For those unfamiliar with the original storyline, the whole conceit of the Evil Dead franchise follows a group of five twenty-something year olds who visit an abandoned cabin in the woods and after reading a passage from the Necronomicon, an ancient evil book made from human flesh, unleash evil personified hell-bent on devouring their physical bodies and claiming their souls. Sounds like the kind of vacation just about anyone would ask for. This film deviates in the setup to this weekend of death with some exposition that is pure Diablo Cody (Juno, United States of Tara), who penned the script. Evil Dead imagines that this group of old friends and family reunited to help carry out a cold-turkey weekend for junk addict/little sister Mia. As you can imagine, things didn't quite go that way.

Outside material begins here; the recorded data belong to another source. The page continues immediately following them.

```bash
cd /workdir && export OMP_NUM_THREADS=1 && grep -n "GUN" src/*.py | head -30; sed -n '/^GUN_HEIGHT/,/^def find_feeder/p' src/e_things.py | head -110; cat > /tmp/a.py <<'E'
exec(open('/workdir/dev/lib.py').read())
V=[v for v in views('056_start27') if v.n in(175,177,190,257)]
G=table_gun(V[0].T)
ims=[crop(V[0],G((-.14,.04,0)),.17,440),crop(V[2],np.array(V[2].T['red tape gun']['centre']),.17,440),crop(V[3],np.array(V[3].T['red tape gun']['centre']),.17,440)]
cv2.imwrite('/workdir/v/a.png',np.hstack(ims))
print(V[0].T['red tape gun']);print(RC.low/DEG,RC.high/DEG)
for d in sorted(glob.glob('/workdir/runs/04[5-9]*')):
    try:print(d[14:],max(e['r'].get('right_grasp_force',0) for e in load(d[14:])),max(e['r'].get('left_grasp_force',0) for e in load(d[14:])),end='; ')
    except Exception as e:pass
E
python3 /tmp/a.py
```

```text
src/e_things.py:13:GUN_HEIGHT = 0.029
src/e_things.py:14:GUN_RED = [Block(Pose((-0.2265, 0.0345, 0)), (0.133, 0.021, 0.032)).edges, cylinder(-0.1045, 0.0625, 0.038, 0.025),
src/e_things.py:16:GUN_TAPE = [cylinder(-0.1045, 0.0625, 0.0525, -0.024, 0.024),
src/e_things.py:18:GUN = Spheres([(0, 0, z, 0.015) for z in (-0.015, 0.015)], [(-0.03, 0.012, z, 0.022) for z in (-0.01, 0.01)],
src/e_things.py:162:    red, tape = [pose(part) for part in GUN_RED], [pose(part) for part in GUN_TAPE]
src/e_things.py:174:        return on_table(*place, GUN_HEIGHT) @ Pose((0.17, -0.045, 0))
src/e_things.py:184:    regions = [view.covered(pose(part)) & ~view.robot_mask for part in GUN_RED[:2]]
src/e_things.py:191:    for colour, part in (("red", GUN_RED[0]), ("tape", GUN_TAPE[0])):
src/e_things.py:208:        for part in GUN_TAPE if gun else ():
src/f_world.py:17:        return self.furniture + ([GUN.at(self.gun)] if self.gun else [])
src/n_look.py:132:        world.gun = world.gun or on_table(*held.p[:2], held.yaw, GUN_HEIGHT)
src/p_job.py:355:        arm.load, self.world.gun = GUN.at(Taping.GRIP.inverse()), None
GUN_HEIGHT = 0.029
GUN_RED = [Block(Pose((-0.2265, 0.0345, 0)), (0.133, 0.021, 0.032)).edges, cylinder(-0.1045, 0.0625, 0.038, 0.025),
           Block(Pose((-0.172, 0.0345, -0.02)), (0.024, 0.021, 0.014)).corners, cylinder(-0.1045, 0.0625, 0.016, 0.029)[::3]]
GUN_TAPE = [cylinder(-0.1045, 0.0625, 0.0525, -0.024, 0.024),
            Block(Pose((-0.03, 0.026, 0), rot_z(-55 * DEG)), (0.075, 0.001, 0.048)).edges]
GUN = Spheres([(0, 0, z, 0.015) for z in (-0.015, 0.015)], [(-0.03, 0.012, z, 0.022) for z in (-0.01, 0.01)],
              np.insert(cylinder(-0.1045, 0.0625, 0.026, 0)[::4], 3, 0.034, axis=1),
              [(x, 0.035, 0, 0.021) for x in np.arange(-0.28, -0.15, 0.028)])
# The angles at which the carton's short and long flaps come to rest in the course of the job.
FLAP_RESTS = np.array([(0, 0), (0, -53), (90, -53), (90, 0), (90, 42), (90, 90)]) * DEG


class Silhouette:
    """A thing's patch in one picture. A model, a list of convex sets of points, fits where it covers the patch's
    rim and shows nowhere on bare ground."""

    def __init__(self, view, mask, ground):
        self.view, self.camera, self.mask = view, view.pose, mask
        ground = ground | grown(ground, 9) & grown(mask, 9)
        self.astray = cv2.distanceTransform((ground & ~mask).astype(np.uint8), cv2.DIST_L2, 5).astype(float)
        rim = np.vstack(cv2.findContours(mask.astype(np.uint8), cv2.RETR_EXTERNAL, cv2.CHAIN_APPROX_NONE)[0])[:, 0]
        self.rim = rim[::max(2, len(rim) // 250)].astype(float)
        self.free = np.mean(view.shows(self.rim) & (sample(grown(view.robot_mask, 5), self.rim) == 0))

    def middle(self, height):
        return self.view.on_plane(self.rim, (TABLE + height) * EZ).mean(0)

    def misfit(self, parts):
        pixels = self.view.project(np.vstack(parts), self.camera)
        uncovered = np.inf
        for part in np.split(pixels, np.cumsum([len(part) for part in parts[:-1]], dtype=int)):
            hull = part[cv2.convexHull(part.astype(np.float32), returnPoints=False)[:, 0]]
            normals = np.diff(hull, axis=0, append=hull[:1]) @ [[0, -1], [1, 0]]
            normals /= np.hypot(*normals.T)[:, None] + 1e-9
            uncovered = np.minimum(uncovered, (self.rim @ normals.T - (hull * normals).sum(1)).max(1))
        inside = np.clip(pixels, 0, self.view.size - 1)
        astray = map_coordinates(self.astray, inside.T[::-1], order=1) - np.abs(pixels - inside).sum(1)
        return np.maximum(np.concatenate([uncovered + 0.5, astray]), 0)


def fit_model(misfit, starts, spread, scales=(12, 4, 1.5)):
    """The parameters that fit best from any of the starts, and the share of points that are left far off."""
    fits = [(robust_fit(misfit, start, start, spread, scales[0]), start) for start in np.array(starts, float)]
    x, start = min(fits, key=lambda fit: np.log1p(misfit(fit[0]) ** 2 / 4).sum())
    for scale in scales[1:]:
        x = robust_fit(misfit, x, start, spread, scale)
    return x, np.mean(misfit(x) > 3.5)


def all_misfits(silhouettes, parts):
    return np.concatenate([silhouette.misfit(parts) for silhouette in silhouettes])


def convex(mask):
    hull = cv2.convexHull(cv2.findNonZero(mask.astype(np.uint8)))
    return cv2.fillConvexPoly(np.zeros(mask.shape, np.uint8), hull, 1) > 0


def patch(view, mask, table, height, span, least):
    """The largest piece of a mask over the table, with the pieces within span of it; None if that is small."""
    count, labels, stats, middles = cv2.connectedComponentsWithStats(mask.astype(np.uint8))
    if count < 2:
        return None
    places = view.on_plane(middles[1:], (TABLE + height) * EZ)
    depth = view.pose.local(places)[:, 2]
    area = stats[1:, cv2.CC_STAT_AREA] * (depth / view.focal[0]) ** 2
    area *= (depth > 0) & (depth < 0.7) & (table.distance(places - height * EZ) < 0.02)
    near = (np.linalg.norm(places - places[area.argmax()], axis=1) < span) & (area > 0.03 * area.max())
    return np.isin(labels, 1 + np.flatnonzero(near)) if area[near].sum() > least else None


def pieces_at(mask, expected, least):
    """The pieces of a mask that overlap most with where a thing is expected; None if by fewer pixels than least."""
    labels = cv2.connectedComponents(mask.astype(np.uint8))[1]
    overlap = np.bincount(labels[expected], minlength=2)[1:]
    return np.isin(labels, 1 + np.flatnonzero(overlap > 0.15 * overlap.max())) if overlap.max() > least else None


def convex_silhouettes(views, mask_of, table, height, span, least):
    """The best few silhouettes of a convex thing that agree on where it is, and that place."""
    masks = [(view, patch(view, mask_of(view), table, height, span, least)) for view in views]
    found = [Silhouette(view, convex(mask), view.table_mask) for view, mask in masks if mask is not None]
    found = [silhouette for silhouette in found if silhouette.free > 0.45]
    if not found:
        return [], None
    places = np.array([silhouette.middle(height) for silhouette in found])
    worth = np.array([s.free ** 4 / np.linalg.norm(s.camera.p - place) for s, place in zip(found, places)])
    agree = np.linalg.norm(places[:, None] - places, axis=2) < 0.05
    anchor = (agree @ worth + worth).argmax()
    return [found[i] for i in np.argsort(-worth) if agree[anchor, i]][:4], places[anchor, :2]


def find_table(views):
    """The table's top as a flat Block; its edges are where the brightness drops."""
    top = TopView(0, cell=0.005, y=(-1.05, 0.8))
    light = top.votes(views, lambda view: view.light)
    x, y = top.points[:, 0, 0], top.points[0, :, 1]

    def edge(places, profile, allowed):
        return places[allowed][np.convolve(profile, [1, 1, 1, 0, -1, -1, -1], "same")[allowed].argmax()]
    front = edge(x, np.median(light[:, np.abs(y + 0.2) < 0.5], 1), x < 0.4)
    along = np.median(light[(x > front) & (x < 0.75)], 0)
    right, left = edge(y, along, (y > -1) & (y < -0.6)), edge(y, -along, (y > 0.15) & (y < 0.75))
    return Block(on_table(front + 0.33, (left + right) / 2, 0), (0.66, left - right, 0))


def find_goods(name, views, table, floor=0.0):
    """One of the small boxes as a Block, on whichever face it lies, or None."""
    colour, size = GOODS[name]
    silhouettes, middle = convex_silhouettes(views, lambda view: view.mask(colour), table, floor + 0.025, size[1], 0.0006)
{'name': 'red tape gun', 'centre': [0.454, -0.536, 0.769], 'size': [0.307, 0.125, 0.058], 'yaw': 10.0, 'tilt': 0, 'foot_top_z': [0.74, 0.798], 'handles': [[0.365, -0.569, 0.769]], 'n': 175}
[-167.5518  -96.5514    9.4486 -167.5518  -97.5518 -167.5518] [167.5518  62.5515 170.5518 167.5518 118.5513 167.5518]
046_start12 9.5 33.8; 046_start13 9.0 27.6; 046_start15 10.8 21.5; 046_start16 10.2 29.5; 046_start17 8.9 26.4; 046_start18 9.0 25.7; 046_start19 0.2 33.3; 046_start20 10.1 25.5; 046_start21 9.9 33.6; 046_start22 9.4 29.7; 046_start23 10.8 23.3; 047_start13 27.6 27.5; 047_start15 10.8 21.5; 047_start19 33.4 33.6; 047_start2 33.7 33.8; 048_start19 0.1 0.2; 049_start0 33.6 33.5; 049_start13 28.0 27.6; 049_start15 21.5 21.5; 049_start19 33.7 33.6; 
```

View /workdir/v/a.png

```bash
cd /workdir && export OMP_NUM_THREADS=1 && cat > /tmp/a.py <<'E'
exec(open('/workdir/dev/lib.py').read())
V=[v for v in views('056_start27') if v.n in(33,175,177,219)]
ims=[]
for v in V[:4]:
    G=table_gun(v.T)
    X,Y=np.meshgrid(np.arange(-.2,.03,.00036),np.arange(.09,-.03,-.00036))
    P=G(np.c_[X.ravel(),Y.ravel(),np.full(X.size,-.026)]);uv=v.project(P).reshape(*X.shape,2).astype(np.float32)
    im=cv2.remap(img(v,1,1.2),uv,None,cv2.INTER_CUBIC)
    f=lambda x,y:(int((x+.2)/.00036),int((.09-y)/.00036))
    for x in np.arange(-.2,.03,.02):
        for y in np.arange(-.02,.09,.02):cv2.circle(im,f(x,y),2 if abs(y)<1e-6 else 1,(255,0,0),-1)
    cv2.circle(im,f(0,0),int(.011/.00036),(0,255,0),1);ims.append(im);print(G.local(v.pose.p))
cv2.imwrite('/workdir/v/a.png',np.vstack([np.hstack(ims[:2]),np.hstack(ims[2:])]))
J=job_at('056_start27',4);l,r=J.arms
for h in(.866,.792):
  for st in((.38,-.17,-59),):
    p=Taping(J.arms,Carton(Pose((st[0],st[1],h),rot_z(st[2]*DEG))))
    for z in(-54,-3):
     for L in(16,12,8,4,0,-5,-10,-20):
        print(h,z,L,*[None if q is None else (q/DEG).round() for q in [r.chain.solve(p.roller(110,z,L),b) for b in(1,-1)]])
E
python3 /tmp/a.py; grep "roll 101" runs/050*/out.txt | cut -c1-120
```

In establishing the little weekend getaway as a rehab stint, the film avoids the tired cliche of friends on vaca in a creepy locale and at least attempts to justify the initial refusal to run at the first hint of things going awry. It's this small semblance of intelligence that offers some promise for Evil Dead to transcend the genre stereotypes but in the end, it's still the same breed, just a little prettier and a little smarter. 

Once the evil is unleashed, the heads begin to roll and Alvarez and Cody only stop the onslaught of human plasma to occasionally remind us that these are people with relationships that we're supposed to care about. The only problem is most of these relationships are built on rushed and shaky foundations so it's hard to really elicit much of a response. We're not watching My Girl, we're watching Evil Dead so crank up the deaths and dial down the pity.  

As a remake, it hits the right marks. The basic elements are in the same place but it heads in enough of a different direction to make the affair noteworthy not only in the horror genre but in the much beloved franchise. I'm sure there will be a legion of deadites protesting against the absence of snark involved but it never quite tries to capture that element that so clearly defined Sam Raimi's films. Instead, it's happy being the depraved little cousin reveling in the sick carnage of it all. Just like the best and most memorable, the telltale earmarks of exploitation are written all over and the film essentially presents itself like a dare; a cynic's double-dog dare to watch the thing wide-eyed and not occasionally cringing; but I personally guarantee that it'll make even the most stable of knees go wobbly thanks in large part to the top notch practical effects and a fantastically creepy turn by Jane Levy.

The bottom line: a gory mess in both substance and execution, this bloody remake drops the campy laughs of the original in favor of an all out gore-fest. There's enough viscus flying around the camera in Evil Dead to make even the hardest stomach squeamish and even though the laughs come from the rare sadistic chuckle rather than the cackle inspired by campy lunacy this is exactly the kind of goopy, gory goodness any horror affiliate is hunting for.